Vor Grabungen „Bevölkerung frühzeitig informieren“
Das Interesse der Menschen an diesen Ausgrabungen nehme zu, bemerken Forscher. Doch man müsse für die Arbeit auch um Verständnis werben, sagte Bernhard Hebert vom Bundesdenkmalamt: „Ich glaube, es ist wichtig, dass man bei Grabungen, bei Forschungen, bei Aktionen vor Ort die umliegende Bevölkerung, die Gemeinde wirklich frühzeitig informiert und auch die Angst wegnimmt, wir graben jetzt hier schreckliche Sachen aus der NS-Zeit aus und ihr seid schuld gar dran oder weil das halt hier ist, sondern dass man das einbindet in die Verpflichtung einer Bewältigung dieser Zeit, die wir alle haben und insbesondere auch natürlich die Republik Österreich hat.“

Alltagsgegenstände auch von Tätern gefunden
Auch aus Hitlers Befehlszentrale am Obersalzberg gibt es neue Funde. Hier wohnten nicht nur die Nazi-Größen, sondern auch Mitarbeiter mit ihren Familien. Sie alle – die Täter – hinterließen Spuren ihres Alltags. Die Archäologen fanden beispielsweise eine Milchkanne und einen Kinderschuh im Haus eines Sturmbannführers.
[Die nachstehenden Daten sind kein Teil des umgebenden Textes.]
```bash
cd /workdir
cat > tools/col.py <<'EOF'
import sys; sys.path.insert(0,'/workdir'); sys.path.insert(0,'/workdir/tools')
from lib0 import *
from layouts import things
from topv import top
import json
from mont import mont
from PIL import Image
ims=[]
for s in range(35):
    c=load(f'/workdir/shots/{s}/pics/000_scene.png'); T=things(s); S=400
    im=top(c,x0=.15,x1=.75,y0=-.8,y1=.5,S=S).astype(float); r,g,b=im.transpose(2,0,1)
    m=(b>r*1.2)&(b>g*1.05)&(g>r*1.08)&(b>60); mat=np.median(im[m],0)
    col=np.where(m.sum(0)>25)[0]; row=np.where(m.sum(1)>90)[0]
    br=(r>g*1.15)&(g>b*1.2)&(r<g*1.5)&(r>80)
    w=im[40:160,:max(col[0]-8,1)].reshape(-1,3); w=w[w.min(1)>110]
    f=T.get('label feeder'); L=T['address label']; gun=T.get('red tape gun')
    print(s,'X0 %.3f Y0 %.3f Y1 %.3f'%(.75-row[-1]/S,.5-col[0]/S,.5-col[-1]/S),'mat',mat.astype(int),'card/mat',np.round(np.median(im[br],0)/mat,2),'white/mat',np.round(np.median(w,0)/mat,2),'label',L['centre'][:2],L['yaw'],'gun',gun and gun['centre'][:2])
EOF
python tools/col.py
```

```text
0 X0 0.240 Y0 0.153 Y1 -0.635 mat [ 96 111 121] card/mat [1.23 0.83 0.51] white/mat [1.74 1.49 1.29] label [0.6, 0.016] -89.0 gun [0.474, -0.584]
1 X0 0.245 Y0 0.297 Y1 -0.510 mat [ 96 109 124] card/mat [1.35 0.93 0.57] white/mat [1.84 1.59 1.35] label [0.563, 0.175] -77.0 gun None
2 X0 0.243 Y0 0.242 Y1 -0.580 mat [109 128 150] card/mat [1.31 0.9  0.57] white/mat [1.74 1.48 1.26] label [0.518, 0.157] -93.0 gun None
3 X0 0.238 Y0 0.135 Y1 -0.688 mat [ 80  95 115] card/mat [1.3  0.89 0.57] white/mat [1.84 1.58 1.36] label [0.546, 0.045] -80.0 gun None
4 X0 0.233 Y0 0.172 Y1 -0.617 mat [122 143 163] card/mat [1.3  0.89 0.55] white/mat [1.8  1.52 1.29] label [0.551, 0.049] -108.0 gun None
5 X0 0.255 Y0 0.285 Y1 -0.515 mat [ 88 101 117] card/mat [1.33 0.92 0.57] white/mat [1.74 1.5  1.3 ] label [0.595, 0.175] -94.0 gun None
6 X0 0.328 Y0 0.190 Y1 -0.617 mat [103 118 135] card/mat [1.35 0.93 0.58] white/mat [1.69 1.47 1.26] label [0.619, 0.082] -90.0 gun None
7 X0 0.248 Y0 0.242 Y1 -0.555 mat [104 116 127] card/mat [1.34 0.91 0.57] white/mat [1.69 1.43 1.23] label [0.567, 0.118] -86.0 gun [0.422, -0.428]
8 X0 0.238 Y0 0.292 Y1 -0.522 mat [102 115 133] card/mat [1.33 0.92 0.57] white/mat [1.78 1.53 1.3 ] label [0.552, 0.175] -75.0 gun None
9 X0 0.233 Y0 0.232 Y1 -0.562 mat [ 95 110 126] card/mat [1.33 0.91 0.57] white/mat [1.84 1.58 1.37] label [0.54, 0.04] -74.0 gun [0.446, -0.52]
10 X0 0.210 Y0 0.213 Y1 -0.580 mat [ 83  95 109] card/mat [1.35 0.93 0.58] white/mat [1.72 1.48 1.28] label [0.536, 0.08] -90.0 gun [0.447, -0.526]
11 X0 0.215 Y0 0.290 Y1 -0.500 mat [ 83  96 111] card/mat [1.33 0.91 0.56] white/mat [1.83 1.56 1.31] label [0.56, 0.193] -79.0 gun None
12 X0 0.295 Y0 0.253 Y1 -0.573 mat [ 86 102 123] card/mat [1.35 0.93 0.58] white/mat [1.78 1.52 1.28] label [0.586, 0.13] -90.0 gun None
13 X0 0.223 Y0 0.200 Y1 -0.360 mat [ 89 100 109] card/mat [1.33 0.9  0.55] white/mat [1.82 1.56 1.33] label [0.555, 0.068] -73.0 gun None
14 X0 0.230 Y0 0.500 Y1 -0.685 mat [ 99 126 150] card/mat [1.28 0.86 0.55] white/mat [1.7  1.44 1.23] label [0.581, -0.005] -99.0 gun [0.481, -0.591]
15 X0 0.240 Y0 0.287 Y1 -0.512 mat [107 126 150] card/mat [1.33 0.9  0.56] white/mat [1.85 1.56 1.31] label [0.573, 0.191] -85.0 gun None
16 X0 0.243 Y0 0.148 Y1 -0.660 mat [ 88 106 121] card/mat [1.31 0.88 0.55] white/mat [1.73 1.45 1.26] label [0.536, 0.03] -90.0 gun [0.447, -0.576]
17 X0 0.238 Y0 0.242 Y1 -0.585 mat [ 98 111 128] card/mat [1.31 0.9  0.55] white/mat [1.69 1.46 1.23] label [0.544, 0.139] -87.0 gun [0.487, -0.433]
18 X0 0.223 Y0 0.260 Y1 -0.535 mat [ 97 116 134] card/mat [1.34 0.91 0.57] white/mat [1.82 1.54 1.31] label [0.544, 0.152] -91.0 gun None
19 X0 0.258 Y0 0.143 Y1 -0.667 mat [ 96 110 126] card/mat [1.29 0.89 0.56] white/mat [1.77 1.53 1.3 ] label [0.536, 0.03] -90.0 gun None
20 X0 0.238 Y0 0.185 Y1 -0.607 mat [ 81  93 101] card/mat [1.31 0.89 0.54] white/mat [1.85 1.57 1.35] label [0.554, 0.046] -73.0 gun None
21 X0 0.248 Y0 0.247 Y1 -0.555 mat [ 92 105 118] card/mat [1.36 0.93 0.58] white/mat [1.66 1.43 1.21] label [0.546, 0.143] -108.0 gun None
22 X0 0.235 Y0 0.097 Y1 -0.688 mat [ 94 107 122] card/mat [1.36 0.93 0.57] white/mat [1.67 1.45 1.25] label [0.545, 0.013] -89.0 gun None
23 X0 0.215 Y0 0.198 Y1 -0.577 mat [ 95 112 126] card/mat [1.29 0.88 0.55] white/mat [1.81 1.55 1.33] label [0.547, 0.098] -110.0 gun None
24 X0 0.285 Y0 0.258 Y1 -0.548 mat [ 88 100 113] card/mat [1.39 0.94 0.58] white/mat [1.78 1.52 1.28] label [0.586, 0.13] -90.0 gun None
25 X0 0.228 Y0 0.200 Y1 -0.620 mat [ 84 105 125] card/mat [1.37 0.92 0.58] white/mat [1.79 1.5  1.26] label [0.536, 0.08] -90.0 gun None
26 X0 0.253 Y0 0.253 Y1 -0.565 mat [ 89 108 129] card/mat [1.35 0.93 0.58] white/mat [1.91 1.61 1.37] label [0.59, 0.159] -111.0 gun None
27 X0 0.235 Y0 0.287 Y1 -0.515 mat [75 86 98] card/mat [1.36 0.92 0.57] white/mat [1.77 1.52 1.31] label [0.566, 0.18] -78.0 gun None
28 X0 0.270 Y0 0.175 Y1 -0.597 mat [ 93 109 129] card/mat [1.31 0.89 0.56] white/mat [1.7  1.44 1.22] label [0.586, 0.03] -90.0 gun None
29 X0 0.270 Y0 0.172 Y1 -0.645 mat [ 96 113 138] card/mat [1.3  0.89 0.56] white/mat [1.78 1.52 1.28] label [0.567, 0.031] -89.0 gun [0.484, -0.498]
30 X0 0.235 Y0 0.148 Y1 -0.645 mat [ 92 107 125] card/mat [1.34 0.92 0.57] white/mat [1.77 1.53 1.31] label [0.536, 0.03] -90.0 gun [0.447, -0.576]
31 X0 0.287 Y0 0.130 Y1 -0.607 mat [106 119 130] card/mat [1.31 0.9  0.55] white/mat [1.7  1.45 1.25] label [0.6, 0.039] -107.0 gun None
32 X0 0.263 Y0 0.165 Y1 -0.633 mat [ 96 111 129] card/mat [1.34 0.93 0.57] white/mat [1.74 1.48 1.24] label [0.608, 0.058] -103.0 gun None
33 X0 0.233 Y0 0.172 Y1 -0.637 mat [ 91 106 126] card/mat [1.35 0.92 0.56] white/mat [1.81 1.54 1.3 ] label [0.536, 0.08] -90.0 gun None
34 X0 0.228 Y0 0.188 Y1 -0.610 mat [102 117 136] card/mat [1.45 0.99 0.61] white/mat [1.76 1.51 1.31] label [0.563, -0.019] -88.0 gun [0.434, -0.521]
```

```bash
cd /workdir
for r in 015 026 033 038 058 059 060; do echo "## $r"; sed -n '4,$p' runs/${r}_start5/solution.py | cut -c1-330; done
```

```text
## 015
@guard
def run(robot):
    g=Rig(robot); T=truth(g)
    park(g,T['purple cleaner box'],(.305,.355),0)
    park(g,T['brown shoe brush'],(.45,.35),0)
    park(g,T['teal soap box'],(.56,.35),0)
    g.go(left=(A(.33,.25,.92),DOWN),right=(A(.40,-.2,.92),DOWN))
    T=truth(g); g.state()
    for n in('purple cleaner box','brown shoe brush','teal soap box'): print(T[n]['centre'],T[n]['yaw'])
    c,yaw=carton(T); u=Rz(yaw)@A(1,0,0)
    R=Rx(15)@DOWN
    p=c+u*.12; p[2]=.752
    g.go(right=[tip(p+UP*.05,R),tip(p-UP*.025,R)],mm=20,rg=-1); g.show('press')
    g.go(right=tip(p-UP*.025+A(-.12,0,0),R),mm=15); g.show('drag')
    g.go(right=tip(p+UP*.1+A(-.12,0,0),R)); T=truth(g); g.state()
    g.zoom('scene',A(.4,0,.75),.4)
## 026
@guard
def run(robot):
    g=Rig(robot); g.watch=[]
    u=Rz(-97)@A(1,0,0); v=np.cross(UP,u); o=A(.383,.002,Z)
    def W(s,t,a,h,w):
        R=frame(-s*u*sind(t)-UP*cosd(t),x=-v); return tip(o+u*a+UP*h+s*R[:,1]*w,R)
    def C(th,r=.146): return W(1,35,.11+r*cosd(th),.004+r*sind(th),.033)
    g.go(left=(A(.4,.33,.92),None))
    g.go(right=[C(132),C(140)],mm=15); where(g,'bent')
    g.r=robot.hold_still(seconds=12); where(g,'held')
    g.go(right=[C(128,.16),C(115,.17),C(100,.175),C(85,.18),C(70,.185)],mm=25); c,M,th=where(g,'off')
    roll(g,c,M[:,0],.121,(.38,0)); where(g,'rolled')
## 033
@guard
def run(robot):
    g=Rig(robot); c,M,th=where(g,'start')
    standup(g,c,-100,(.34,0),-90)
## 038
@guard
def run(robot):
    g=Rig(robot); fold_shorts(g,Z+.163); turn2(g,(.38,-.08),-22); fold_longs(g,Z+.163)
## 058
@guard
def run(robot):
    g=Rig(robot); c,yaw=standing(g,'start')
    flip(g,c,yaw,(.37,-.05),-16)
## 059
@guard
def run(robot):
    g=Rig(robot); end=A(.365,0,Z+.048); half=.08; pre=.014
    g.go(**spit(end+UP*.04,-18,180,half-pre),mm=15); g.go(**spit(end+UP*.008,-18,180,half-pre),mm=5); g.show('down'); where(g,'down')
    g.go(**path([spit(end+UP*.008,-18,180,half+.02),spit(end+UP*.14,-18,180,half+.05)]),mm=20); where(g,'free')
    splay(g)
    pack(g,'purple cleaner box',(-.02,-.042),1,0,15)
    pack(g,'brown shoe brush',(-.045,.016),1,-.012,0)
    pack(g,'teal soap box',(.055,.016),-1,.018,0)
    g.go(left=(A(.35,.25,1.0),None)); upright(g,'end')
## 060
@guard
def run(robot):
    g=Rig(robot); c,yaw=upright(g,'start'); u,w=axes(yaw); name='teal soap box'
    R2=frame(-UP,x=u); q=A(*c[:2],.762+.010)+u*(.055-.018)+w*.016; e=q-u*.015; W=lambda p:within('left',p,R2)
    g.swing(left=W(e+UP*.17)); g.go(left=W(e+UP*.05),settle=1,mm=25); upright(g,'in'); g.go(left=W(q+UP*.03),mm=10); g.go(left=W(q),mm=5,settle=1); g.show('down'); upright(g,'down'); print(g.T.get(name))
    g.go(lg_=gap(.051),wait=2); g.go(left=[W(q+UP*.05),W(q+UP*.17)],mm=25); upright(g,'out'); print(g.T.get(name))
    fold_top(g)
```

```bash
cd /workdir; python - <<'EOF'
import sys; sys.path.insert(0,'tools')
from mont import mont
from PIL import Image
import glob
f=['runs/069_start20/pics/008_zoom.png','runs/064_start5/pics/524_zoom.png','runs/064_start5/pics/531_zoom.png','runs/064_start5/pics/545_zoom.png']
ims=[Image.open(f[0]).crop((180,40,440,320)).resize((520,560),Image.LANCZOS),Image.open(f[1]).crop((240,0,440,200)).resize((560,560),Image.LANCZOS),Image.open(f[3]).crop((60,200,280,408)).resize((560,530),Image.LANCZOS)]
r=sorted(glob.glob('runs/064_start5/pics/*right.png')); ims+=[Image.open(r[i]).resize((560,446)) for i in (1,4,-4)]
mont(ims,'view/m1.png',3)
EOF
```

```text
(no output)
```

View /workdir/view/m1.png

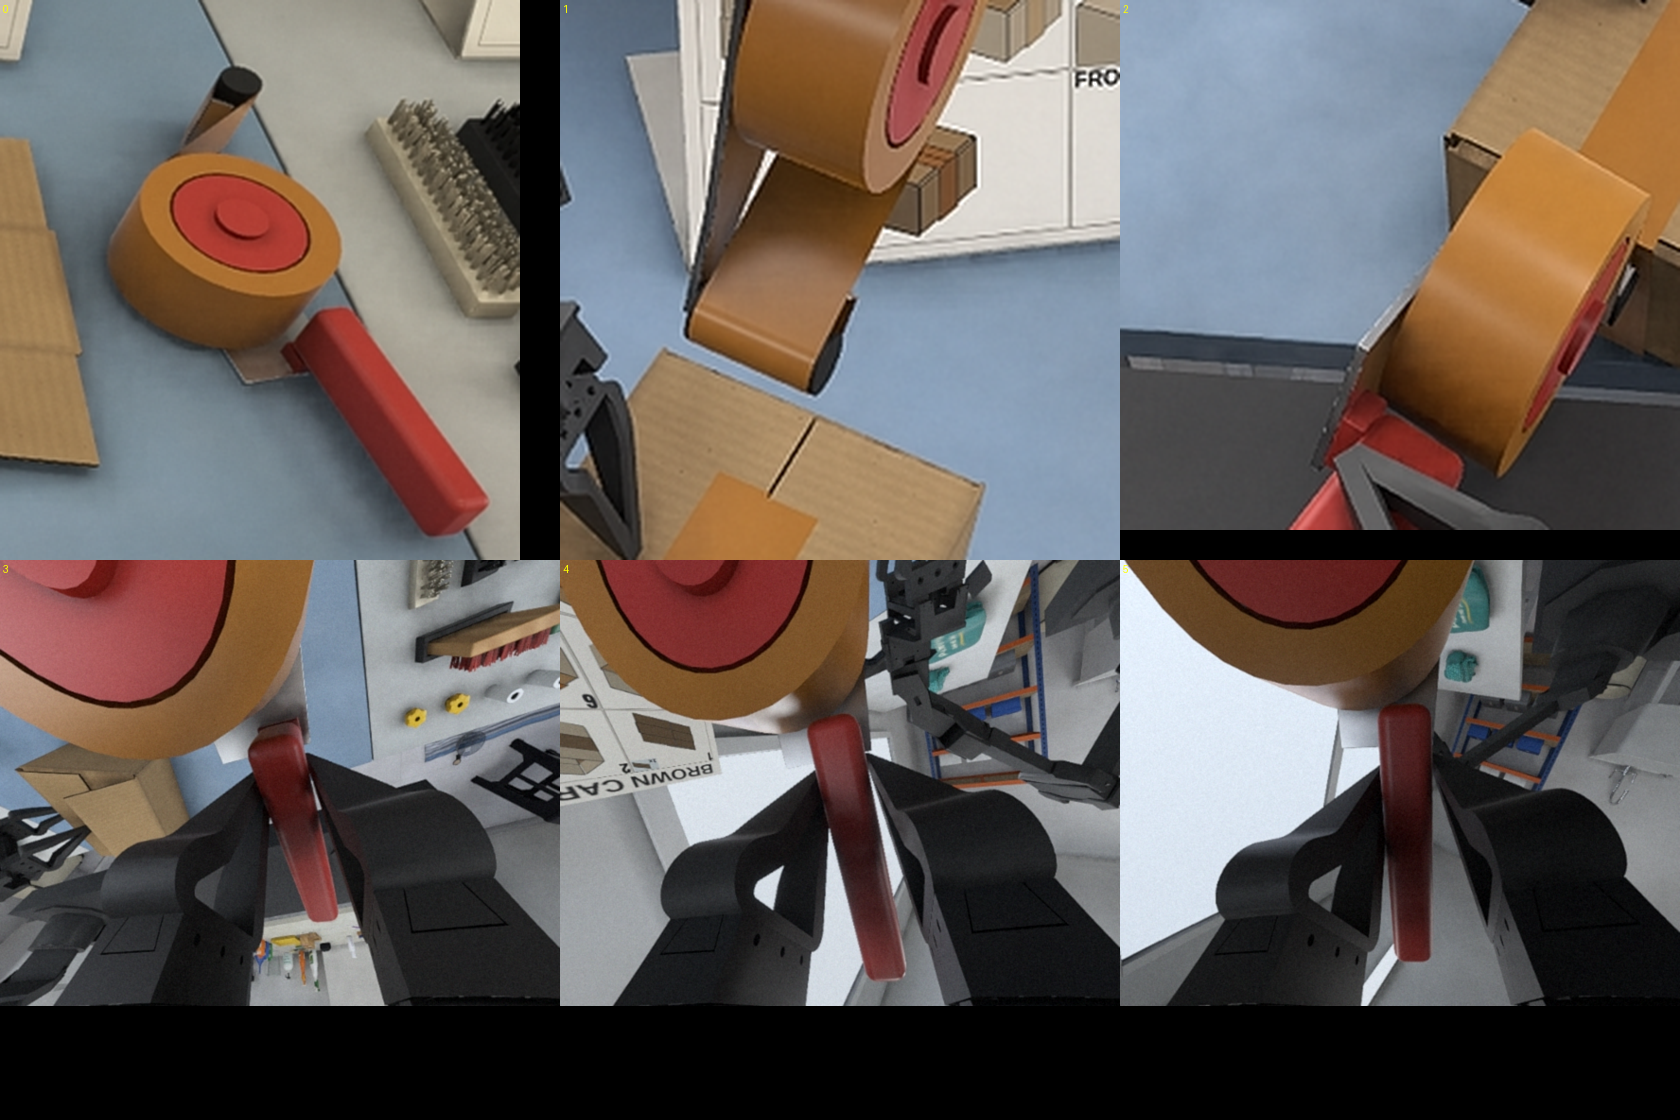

Die Gegenstände werden später im Dokumentationszentrum Obersalzberg gezeigt. Dessen Leiter Sven Keller schränkte aber in einem Punkt ein: „Man muss sich aber natürlich auch darüber im Klaren sein, dass solche Orte wie unserer keine Wunderheilungsfunktion haben. Also wer hier mit einem gefestigten rechten Weltbild zum Obersalzberg kommt, der wird vermutlich ohnehin weniger in unsere Ausstellung kommen, sondern sich vielleicht eher auf Spurensuche begeben. Wir werden niemanden bekehren durch einen Ausstellungsbesuch. Solange es gesamtgesellschaftlich solche Tendenzen gibt, wird das natürlich auch hier am Obersalzberg Thema bleiben.“

Deshalb ist es auch den Fachleuten wichtig, die Schrecken der NS-Herrschaft mit den neuen Funden ins Bewusstsein zu rufen.